The 32X came with a spacer so it would fit properly with the Mega Drive II. It could be used with the Sega Multi-Mega/Sega CDX system, but the spacer would not accommodate the CDX, which created a number of user-unfriendly conditions in the unit. Without the use of the spacer on a Mega Drive II, some of the 32X hardware was left exposed and vulnerable. The combined unit was also very prone to tipping over, risking damage to the unit and games. In addition to the physical problems, there was also an issue with FCC approval.
Most 32X games cannot be played unless the distribution region of the game matches the region of the console. A few games are not locked and can be played on a console from any region (e.g. FIFA 96). Two games, Darxide and FIFA Soccer '96, were only released for the PAL 32X.
All but one of the games released for the Japanese market were released in the United States, albeit some had different names. The one Japanese-only game was Sangokushi IV (known as Romance of the Three Kingdoms IV).
In addition to regular cartridge-based 32X games, there were also a very small number of CD-ROM games for the 32X. These games were labeled with Sega Mega-CD 32X (Sega CD 32X in North America). As the name suggests, these required both the 32X and Mega-CD/Sega CD addons. The lack of a significant userbase due to the high cost of purchasing all three necessary components saw only five games released, only one of those developed by Sega. The most notable of these was a new version of the infamous Night Trap with 32,768 onscreen colors instead of the 64 found on the regular Mega-CD/Sega CD version.

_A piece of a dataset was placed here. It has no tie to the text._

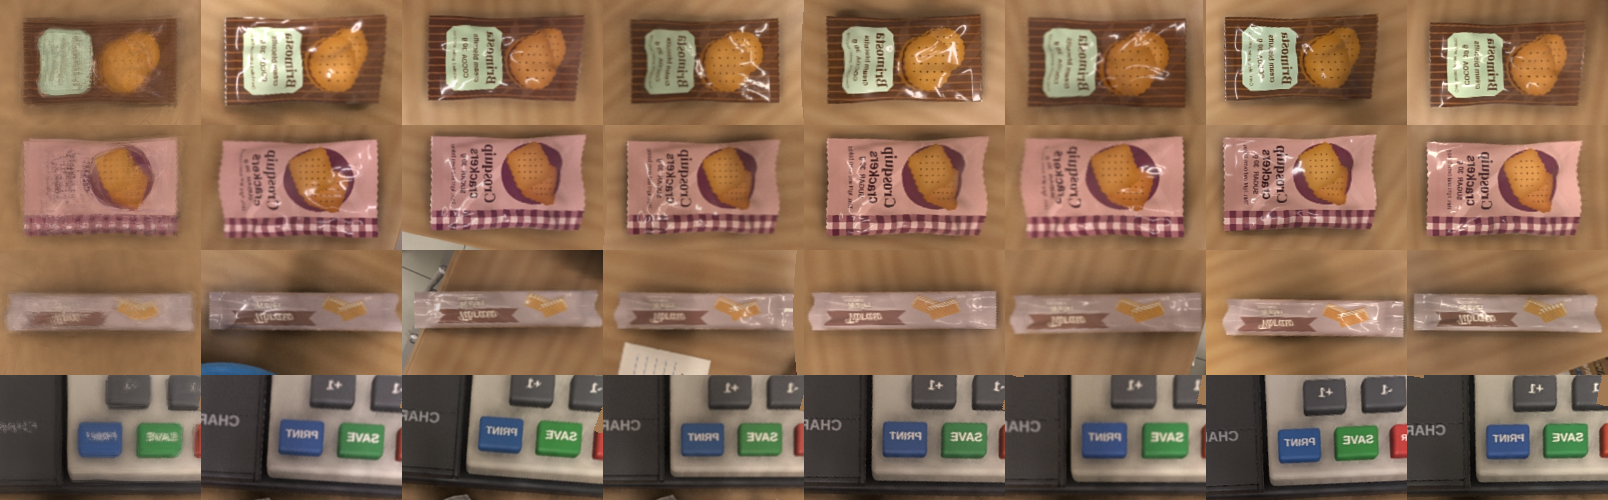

One little-known aspect of the 32X was its vastly improved audio subsystem, known as Q-Sound and developed by QSound Labs. While this theoretically gave the system audio capabilities that outstripped even the Super NES, the sound chipset proved to be poorly documented and exceptionally difficult to program for. As a result, most games ignored the Q-Sound system and used the Mega Drive's on-board sound chip, thus leaving the 32X's audio capabilities largely untapped. To this day, emulators still have difficulty providing sound emulation for the few titles that did make use of the Q-Sound system.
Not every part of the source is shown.